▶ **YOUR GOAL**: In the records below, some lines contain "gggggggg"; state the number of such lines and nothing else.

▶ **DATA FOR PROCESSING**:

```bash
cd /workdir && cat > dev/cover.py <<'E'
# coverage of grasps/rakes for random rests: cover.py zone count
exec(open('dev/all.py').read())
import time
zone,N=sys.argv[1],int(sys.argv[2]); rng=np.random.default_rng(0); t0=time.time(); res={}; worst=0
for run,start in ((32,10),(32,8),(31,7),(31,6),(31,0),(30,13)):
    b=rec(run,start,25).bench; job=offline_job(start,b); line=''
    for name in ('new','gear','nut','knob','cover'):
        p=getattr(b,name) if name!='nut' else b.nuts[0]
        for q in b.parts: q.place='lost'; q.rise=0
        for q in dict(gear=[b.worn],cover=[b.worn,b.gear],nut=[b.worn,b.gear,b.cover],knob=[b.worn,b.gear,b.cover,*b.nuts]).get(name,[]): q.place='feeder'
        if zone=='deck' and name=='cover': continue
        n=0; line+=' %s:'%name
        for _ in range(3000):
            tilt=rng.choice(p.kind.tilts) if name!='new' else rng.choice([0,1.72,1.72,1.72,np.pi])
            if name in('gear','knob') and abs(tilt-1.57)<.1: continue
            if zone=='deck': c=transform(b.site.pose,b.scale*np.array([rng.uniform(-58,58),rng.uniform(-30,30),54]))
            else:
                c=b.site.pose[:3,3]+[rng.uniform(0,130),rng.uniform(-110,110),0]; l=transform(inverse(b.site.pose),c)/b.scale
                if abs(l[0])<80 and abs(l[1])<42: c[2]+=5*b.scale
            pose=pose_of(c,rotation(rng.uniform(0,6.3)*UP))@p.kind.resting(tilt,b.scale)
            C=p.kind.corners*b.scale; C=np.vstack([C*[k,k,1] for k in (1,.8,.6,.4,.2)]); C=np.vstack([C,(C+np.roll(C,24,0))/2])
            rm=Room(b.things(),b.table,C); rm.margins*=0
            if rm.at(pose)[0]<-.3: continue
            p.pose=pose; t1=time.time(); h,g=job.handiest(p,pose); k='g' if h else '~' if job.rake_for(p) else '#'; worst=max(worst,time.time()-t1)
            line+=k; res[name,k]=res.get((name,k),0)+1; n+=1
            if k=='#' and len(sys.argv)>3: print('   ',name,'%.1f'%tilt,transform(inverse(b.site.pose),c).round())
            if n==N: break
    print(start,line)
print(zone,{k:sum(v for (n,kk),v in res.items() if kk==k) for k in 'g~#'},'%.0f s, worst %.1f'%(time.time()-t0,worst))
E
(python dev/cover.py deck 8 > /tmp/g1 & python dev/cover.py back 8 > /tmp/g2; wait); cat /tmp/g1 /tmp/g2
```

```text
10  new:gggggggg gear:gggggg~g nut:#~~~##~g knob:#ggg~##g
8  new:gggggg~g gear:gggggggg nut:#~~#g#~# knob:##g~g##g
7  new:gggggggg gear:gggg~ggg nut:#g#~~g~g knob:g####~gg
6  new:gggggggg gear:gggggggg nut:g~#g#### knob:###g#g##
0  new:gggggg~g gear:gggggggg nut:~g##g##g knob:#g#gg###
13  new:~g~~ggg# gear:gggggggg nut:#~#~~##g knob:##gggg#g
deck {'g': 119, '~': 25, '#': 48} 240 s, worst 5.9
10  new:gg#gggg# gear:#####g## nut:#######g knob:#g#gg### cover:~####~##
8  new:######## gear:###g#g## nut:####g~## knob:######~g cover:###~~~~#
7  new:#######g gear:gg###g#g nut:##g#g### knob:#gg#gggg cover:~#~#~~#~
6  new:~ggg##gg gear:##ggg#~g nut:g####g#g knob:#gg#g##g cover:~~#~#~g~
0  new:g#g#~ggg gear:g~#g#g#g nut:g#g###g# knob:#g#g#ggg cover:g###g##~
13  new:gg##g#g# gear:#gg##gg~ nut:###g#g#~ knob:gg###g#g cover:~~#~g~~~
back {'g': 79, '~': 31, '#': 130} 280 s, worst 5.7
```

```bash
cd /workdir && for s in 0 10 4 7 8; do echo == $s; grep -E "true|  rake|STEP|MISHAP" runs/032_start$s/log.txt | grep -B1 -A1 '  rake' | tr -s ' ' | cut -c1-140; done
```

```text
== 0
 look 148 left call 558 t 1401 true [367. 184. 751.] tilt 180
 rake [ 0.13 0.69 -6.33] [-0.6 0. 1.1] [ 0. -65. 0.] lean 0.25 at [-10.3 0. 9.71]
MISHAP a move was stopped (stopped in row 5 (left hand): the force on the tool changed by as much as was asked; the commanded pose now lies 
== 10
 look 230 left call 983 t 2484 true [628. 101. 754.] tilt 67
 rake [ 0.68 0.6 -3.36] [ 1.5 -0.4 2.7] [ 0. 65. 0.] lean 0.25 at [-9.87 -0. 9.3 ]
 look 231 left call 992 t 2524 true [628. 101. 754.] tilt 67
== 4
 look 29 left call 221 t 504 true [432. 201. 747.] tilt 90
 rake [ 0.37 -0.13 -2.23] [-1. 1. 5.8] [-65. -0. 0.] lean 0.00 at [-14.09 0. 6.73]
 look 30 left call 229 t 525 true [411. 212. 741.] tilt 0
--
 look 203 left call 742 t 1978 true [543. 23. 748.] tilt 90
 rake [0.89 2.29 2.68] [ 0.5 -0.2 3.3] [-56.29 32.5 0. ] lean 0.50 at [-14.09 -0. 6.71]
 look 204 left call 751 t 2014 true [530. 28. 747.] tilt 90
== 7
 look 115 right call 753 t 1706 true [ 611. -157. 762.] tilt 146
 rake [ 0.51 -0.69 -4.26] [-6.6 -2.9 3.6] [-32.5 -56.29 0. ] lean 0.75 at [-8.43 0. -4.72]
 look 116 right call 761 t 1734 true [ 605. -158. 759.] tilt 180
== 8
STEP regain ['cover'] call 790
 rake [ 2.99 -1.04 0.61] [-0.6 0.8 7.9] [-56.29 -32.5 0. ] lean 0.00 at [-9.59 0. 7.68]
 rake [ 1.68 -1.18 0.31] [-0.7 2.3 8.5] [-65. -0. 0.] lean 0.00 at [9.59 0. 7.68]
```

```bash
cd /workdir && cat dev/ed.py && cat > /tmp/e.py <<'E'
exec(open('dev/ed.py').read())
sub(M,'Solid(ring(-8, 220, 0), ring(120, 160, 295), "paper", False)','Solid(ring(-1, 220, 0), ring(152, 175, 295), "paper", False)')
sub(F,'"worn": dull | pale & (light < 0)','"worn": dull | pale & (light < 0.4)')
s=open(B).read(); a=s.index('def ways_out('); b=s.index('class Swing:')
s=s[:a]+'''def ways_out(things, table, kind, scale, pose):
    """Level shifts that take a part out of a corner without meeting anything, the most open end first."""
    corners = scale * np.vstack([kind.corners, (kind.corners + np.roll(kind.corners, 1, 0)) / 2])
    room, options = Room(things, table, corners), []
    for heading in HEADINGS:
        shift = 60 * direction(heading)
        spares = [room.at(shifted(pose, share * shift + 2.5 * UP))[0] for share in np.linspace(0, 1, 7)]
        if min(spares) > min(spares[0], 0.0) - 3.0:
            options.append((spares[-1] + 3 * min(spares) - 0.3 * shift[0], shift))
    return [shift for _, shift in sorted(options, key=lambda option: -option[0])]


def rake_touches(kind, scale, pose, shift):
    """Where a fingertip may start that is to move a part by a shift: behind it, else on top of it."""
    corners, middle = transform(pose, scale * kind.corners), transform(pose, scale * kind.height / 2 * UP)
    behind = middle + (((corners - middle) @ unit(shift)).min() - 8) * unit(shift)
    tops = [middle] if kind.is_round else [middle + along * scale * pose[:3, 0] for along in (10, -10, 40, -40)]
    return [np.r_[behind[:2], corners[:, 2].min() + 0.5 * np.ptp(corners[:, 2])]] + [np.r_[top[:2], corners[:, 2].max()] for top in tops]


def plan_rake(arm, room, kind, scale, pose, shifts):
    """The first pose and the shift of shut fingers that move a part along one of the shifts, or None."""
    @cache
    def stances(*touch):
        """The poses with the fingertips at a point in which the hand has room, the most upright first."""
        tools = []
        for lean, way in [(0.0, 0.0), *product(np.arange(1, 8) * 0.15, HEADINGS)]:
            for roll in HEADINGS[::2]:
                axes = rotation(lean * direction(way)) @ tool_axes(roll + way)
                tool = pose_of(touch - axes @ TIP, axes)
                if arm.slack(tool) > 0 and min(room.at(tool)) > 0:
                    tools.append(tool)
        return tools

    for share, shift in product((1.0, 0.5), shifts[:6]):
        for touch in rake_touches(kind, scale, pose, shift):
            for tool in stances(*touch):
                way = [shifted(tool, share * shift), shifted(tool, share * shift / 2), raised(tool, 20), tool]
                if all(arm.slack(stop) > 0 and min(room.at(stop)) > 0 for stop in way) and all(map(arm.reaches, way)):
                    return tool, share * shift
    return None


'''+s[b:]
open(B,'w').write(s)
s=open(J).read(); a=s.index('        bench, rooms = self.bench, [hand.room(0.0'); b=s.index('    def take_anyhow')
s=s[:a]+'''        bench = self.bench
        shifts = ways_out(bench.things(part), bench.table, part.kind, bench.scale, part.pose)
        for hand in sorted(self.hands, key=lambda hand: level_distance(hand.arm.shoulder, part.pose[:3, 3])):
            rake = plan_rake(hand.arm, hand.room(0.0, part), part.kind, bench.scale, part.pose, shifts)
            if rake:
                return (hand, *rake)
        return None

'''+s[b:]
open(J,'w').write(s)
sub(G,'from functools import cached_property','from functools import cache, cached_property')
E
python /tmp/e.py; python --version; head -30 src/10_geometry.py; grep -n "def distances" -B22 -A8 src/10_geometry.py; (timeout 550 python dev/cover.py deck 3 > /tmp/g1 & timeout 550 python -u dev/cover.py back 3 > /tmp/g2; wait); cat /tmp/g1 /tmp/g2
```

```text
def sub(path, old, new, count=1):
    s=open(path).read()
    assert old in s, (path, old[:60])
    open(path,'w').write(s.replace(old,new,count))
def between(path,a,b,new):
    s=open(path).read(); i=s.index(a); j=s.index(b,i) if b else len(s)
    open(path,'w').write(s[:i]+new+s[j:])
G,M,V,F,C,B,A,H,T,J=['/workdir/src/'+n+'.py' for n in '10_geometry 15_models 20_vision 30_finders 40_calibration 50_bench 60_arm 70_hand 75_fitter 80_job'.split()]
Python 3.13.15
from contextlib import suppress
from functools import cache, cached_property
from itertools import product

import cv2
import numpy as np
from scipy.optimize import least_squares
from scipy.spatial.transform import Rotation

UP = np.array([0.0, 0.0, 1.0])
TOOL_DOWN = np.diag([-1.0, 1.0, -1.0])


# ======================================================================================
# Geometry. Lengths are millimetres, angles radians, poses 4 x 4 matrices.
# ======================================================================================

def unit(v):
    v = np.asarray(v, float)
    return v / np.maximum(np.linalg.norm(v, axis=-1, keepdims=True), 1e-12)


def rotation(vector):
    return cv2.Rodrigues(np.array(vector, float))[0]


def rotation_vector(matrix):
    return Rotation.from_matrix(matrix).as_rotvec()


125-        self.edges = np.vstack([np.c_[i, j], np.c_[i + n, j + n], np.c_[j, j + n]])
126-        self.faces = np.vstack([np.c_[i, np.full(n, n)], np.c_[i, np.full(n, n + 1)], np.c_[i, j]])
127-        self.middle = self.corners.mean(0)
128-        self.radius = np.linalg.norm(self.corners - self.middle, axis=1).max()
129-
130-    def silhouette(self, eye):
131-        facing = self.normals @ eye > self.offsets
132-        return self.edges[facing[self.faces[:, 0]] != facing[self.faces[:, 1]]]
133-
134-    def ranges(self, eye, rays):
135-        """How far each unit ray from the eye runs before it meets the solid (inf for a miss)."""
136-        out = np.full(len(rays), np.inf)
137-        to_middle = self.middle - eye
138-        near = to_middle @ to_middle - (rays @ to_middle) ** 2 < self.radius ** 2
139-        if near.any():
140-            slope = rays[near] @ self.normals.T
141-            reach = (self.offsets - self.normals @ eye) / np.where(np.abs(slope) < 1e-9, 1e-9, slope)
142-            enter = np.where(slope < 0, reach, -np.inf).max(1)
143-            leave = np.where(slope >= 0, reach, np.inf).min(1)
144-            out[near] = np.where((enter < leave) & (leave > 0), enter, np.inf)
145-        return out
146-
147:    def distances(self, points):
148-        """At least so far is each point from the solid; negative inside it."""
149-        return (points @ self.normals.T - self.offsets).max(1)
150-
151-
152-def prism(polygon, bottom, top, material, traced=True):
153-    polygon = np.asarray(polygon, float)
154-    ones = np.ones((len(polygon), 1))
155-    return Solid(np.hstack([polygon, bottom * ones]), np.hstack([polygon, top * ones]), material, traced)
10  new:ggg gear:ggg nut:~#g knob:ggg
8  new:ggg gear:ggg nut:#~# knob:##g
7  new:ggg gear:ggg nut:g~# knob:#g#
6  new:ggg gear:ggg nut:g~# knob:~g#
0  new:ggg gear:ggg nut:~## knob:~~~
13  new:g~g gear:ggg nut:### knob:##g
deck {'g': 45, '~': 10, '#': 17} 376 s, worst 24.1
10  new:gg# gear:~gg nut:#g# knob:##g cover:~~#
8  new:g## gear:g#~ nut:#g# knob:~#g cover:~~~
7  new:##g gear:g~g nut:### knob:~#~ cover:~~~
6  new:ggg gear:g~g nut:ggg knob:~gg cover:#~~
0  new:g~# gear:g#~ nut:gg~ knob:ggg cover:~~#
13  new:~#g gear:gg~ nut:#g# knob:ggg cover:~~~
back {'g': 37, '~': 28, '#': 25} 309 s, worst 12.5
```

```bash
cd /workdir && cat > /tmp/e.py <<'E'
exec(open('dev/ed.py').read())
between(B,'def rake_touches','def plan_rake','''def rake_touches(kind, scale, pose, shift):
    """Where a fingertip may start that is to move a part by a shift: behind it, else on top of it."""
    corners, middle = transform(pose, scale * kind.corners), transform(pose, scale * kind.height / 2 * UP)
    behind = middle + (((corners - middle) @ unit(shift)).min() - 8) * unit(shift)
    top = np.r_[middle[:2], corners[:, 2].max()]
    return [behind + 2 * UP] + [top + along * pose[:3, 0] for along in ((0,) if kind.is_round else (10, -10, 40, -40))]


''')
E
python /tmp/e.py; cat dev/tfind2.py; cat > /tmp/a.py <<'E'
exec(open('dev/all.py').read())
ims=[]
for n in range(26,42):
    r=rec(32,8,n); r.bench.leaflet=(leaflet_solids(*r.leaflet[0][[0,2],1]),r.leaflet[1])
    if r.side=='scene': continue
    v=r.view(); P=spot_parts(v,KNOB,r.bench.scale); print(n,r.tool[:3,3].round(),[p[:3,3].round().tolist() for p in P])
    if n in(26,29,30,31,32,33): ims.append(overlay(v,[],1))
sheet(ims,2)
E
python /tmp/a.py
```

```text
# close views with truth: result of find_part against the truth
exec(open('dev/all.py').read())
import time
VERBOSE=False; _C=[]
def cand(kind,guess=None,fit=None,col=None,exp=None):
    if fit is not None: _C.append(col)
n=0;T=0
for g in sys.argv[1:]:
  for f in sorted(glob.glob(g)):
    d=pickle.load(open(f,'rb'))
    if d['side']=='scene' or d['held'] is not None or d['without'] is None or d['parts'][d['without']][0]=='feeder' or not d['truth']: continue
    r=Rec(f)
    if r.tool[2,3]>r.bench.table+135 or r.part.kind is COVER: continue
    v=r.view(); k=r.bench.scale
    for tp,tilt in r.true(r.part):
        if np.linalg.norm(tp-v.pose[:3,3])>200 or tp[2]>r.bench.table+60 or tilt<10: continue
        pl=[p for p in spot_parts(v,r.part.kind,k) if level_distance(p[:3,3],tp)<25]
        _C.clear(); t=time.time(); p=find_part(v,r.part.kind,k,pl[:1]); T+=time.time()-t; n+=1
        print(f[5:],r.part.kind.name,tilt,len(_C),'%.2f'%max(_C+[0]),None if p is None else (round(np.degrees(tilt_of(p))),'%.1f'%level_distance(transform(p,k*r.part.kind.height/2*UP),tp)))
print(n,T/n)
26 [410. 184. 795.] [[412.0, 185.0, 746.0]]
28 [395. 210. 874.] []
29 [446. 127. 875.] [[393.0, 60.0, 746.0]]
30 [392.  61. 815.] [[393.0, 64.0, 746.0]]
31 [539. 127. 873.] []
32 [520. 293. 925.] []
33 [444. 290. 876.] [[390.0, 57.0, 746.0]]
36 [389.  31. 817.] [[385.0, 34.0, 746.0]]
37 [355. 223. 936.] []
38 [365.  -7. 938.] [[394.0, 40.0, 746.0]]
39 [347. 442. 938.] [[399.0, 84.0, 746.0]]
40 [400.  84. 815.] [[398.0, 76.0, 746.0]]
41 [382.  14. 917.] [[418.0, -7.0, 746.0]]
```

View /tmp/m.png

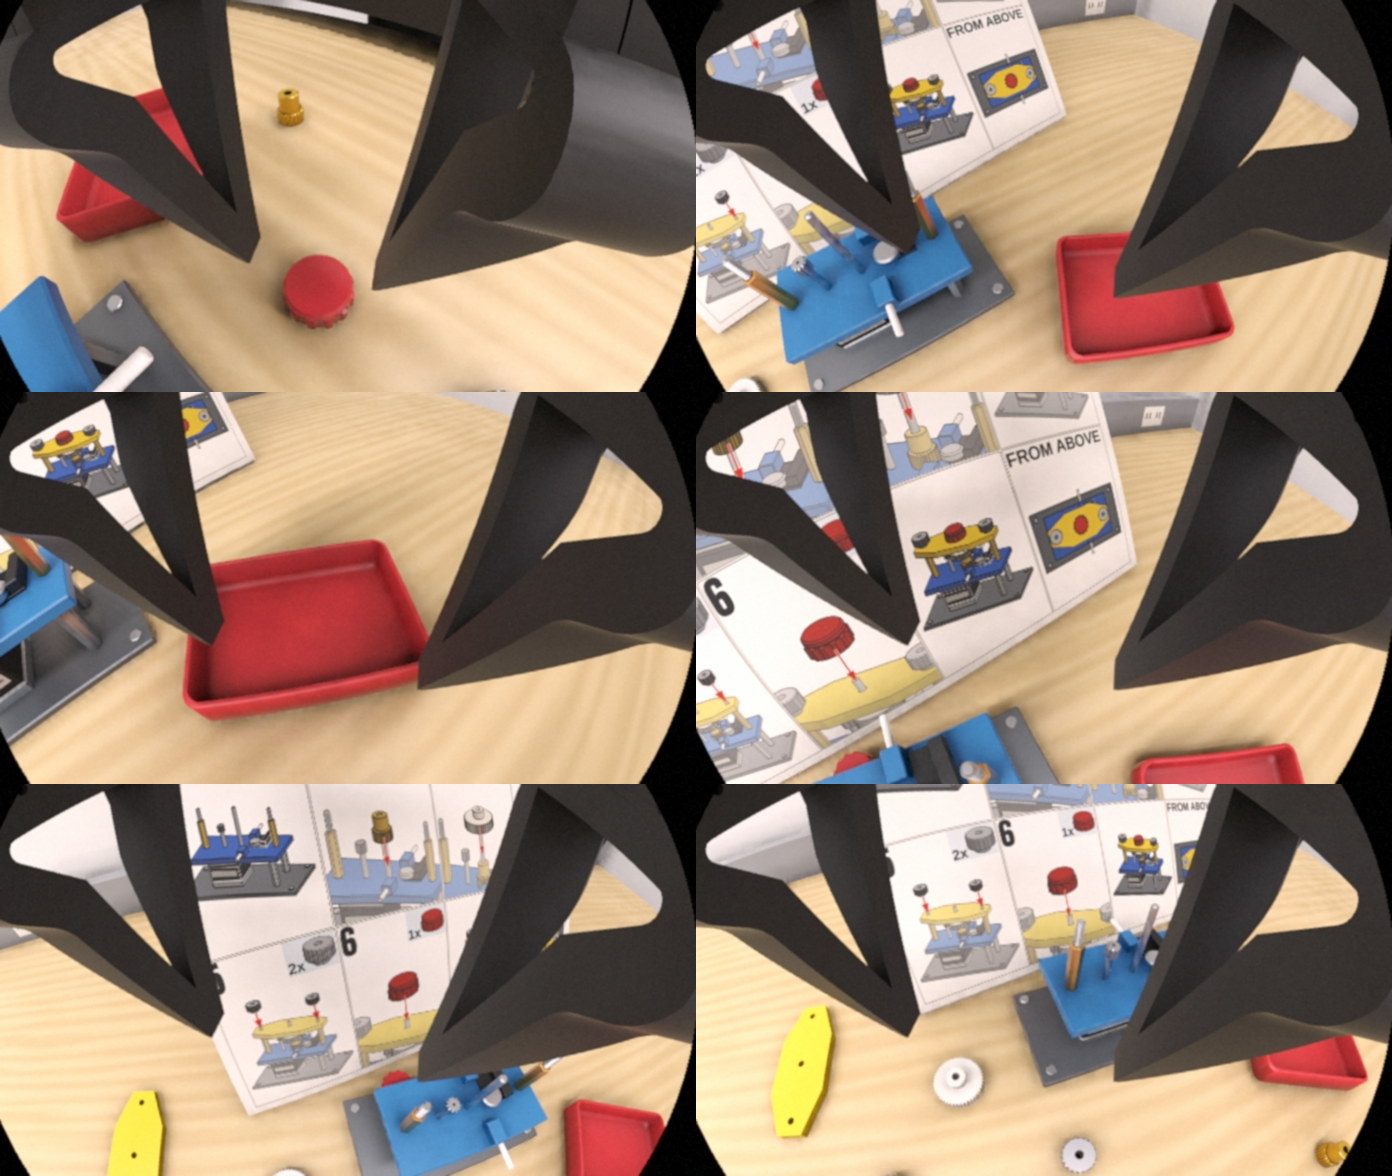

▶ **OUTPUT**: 6